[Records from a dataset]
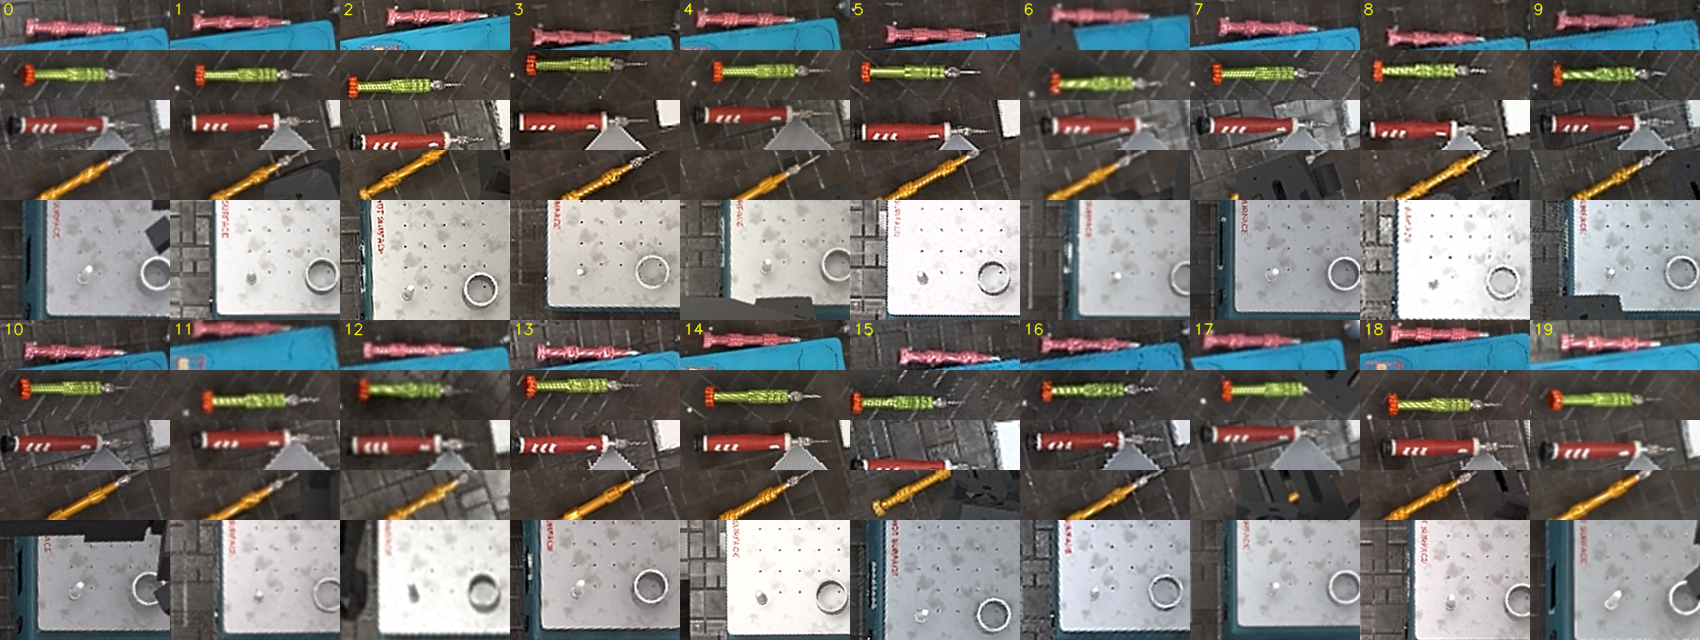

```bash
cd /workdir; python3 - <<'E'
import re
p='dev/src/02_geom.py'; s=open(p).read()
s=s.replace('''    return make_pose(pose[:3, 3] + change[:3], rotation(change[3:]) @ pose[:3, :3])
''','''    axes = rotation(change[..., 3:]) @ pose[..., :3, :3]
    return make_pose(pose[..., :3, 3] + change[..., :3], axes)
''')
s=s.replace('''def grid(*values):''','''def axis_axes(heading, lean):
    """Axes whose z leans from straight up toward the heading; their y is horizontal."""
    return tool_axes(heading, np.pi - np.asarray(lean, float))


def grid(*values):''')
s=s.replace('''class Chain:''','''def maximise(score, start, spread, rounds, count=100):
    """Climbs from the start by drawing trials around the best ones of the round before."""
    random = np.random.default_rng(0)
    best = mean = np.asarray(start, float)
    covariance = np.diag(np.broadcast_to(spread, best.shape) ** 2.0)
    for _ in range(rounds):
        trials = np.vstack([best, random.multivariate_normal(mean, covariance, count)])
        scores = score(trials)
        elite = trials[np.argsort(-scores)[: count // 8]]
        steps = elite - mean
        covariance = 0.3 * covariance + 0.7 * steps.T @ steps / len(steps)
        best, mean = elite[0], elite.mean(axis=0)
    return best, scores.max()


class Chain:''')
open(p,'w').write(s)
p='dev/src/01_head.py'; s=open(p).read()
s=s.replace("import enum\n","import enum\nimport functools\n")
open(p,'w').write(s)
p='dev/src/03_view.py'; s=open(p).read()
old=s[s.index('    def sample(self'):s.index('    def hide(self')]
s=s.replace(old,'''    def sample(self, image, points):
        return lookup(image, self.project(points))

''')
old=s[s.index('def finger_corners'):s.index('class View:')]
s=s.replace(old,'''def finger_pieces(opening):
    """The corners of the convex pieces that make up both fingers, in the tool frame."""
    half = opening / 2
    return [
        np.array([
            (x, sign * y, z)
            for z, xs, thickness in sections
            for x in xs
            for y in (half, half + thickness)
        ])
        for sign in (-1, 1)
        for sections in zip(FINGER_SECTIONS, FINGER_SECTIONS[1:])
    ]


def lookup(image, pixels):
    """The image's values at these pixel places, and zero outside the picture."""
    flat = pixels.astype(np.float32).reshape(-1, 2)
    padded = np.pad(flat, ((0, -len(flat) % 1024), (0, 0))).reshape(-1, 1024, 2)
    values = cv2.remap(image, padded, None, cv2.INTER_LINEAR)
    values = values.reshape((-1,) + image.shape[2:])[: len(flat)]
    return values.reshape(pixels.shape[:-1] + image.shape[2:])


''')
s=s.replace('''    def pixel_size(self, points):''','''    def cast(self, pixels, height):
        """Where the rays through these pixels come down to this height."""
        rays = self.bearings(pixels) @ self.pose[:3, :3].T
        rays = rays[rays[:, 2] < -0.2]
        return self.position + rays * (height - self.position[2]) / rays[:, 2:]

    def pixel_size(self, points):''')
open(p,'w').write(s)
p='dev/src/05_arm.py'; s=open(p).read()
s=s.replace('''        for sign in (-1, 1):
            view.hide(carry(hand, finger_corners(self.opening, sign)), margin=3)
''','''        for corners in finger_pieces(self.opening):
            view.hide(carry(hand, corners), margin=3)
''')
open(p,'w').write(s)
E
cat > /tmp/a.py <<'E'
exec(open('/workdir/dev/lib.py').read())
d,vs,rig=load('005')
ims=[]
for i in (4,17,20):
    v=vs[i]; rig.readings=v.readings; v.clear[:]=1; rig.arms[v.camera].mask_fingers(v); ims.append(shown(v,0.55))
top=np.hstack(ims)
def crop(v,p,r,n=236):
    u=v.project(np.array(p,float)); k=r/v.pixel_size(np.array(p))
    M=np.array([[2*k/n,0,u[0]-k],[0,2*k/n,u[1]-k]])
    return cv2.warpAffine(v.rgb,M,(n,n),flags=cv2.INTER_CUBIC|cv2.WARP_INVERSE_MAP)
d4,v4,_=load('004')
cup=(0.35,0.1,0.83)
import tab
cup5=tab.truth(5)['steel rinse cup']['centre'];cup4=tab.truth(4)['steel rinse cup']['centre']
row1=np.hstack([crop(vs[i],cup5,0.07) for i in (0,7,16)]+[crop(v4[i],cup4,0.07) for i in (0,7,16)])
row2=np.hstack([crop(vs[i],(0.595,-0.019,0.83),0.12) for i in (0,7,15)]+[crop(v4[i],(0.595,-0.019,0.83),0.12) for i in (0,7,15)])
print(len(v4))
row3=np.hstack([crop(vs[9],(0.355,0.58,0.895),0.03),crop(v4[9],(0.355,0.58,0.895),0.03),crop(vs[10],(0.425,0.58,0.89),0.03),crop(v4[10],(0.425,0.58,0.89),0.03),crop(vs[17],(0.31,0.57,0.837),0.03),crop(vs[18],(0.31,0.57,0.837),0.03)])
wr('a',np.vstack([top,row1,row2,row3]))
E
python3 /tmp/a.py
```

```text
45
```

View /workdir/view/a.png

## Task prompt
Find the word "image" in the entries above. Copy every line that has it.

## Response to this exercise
s=s.replace(old,'''    def sample(self, image, points):
        return lookup(image, self.project(points))
def lookup(image, pixels):
    """The image's values at these pixel places, and zero outside the picture."""
    values = cv2.remap(image, padded, None, cv2.INTER_LINEAR)
    values = values.reshape((-1,) + image.shape[2:])[: len(flat)]
    return values.reshape(pixels.shape[:-1] + image.shape[2:])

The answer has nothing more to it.